Je m'adosse au mur, un peu à l'écart. J'ai besoin de souffler, il ne me reste plus qu'à trouver un taxi et à repartir. Je pianote sur mon téléphone, à la recherche d'une compagnie. L'hôtel est un peu trop à l'écart et, si je dois attendre, je pense que je ne serai pas chez moi avant un moment. Juste le fait de penser chez moi me retourne le cœur.
J'expire en gonflant mes joues pour ne pas craquer. Je compose le numéro et porte le téléphone à mon oreille. Je balaie le parking du regard et mon cœur loupe un battement, lorsqu'il me semble le reconnaître. Je ne le distingue pas, mais à la façon dont mon cœur réagit, ça ne peut être que lui. Ma main s'abaisse et je raccroche au nez de l'opératrice.
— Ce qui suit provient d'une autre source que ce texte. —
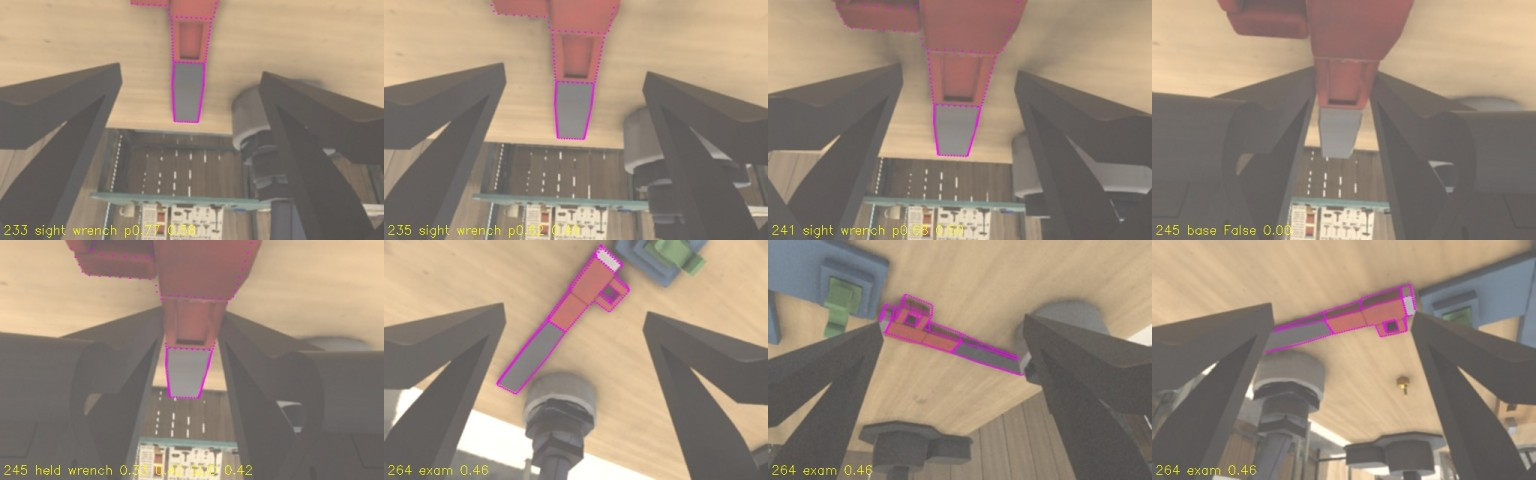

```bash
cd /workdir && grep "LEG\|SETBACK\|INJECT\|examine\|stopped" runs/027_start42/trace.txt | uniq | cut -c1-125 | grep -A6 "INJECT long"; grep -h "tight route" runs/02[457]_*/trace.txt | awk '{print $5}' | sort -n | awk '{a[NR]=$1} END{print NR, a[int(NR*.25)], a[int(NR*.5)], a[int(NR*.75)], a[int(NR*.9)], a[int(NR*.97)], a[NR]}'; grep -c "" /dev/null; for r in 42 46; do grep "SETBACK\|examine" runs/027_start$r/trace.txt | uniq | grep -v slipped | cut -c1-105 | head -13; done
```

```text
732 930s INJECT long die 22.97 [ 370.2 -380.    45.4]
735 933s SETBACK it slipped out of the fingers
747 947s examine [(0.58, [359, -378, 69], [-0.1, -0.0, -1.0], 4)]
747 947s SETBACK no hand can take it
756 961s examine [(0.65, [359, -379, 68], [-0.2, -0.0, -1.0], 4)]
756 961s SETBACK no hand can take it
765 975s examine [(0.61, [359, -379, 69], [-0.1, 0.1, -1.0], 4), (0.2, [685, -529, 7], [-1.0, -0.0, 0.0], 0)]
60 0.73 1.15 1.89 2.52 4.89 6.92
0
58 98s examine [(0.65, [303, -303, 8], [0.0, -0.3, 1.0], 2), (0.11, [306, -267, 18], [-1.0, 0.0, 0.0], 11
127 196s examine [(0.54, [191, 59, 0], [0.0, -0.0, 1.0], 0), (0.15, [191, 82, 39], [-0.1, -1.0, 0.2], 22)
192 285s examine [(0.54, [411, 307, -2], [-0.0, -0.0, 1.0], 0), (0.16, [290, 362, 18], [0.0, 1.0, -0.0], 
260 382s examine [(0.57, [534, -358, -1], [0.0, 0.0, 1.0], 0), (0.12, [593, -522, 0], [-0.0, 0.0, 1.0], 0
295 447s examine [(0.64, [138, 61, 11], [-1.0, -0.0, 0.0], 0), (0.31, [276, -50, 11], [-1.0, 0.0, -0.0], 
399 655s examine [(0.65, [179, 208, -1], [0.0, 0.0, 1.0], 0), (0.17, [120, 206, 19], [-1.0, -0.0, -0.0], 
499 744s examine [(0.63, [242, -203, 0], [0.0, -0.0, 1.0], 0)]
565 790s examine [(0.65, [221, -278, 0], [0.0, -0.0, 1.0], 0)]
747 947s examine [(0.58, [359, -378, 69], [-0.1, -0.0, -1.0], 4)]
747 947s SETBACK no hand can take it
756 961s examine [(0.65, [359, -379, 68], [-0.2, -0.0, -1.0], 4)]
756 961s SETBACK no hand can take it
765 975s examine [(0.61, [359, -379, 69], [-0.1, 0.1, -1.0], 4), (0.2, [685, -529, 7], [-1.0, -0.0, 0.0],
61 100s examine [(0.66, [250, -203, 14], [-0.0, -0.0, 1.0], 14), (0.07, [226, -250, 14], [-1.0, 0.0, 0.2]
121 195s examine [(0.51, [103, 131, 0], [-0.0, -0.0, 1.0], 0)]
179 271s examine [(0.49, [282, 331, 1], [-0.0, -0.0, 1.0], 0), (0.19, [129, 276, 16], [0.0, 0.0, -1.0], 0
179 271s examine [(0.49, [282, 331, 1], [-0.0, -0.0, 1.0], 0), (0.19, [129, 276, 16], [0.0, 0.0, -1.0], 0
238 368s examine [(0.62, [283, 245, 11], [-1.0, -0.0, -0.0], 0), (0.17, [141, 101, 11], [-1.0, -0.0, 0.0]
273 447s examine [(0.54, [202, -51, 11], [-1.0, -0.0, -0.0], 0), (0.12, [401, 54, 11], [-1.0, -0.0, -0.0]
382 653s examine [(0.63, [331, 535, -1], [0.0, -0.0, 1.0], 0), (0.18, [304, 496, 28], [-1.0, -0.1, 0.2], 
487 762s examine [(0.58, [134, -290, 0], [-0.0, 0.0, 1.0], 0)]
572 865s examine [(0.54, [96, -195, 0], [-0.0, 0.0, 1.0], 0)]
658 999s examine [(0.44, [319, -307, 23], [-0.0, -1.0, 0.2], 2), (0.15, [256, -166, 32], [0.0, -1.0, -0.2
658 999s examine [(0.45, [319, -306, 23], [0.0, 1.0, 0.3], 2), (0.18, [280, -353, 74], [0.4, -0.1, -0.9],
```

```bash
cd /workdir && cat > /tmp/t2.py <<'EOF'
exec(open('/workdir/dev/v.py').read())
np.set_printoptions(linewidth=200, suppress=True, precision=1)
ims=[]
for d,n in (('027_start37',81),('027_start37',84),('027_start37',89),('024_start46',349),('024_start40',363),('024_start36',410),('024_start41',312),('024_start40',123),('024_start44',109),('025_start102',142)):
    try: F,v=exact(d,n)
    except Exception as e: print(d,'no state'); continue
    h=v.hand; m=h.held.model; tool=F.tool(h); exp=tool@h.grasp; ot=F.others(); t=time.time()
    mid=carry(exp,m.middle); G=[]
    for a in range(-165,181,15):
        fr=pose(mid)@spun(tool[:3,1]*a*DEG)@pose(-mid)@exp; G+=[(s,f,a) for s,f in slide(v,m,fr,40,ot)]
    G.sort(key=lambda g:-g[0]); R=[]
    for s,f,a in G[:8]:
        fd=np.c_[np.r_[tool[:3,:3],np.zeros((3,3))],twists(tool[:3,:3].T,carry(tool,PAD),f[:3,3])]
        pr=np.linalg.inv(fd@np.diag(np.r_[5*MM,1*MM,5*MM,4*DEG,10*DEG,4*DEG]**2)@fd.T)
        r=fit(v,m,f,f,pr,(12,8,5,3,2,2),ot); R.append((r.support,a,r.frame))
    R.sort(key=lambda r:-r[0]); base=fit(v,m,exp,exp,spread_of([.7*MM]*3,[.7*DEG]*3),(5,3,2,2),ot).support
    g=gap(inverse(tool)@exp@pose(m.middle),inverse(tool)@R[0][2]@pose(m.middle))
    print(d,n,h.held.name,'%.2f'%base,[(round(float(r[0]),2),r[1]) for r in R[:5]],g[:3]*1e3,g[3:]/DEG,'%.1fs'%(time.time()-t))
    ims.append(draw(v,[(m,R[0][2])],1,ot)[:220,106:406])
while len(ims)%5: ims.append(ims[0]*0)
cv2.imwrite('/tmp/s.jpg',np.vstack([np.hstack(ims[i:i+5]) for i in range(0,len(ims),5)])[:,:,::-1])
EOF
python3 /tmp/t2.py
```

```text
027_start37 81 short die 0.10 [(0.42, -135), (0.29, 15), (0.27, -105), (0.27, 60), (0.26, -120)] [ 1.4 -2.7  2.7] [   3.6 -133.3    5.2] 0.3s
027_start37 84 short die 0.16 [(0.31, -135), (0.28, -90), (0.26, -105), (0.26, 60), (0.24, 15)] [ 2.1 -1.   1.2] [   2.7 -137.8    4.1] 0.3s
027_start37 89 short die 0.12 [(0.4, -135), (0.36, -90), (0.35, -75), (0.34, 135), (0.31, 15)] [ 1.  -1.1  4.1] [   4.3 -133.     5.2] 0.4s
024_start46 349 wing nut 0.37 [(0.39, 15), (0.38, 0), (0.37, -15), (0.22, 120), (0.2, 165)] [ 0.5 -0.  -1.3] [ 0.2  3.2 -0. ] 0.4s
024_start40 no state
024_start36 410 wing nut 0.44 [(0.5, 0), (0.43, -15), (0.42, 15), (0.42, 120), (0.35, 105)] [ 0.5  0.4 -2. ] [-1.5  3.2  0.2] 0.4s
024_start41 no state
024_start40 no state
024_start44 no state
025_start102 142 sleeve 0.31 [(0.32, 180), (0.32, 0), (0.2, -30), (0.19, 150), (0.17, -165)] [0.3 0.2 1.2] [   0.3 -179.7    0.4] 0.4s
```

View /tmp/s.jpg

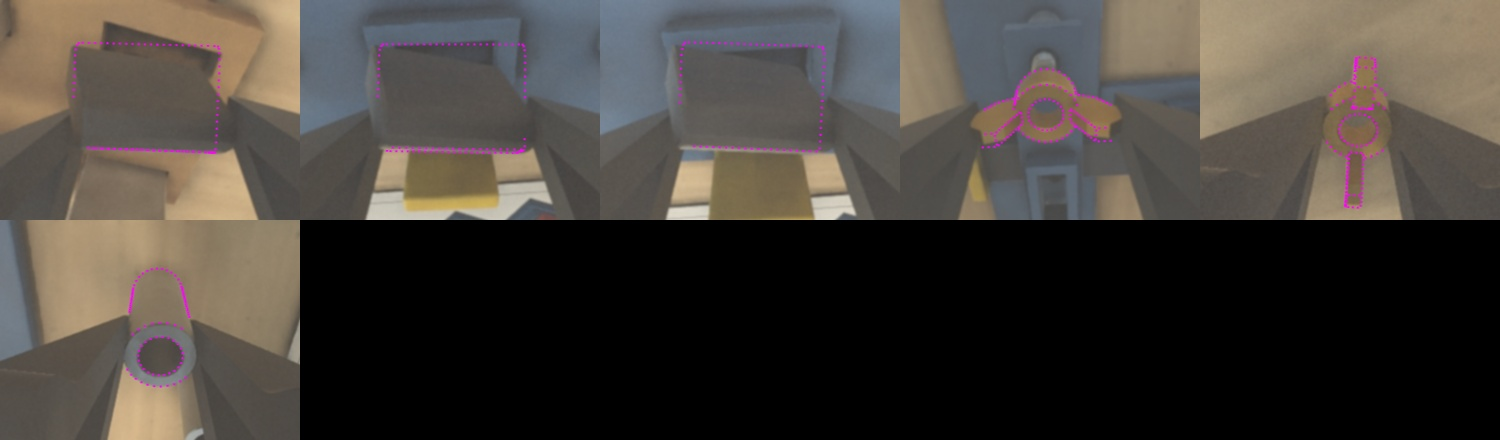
La portière s'ouvre. Il apparaît et je perds mon souffle. La portière se referme. Il s'avance et je perds la raison.
Chacun de ses pas me semble être au ralenti, chacune de mes inspirations plus difficiles. Il s'approche, seule la route nous sépare, nos regards s'accrochent. Le sien me fascine par son intensité. Il ne bouge plus et je comprends que c'est à moi de le rejoindre. Sans le quitter des yeux, mes doigts cherchent à tâtons la sangle de mon sac. Oui, j'ai bien trop peur qu'il ne soit qu'un mirage et qu'il disparaisse. Je soupire lorsqu'enfin le tissu entre en contact avec ma peau. Je me redresse et le pose sur mon épaule. J'avance jusqu'à la bordure du trottoir et c'est effrayée que je détache mon regard pour vérifier la circulation. Je fais un pas en avant et me retrouve sur la chaussée. Comme pour s'assurer que tout cela est bien réel, mon regard paniqué se porte sur l'autre côté. Je n'ai pas rêvé. Il est bien là.
Alors je traverse les quelques mètres qui nous séparent. L'odeur du bitume mouillé me chatouille le nez, cela m'apaise et j'arrive enfin devant lui. Mon esprit s'est fait plus serein, comme s'il savait que là était ma place, près de lui. Je n'ose pas rompre le silence, de peur de dire une bêtise.
— Vous êtes venue, constate-t-il troublé.
— Je suis venue, acquiescé-je dans un souffle.
Lui aussi avait peur de rêver ? Je voudrais savoir s'il ressent tout avec autant d'intensité que moi ? Ainsi, je me sentirais moins seule, moins perdue. Mais il me prendrait certainement pour une folle...
Je tais mes divagations et lui adresse un sourire rayonnant, parce que oui, à l'instant je suis comblée.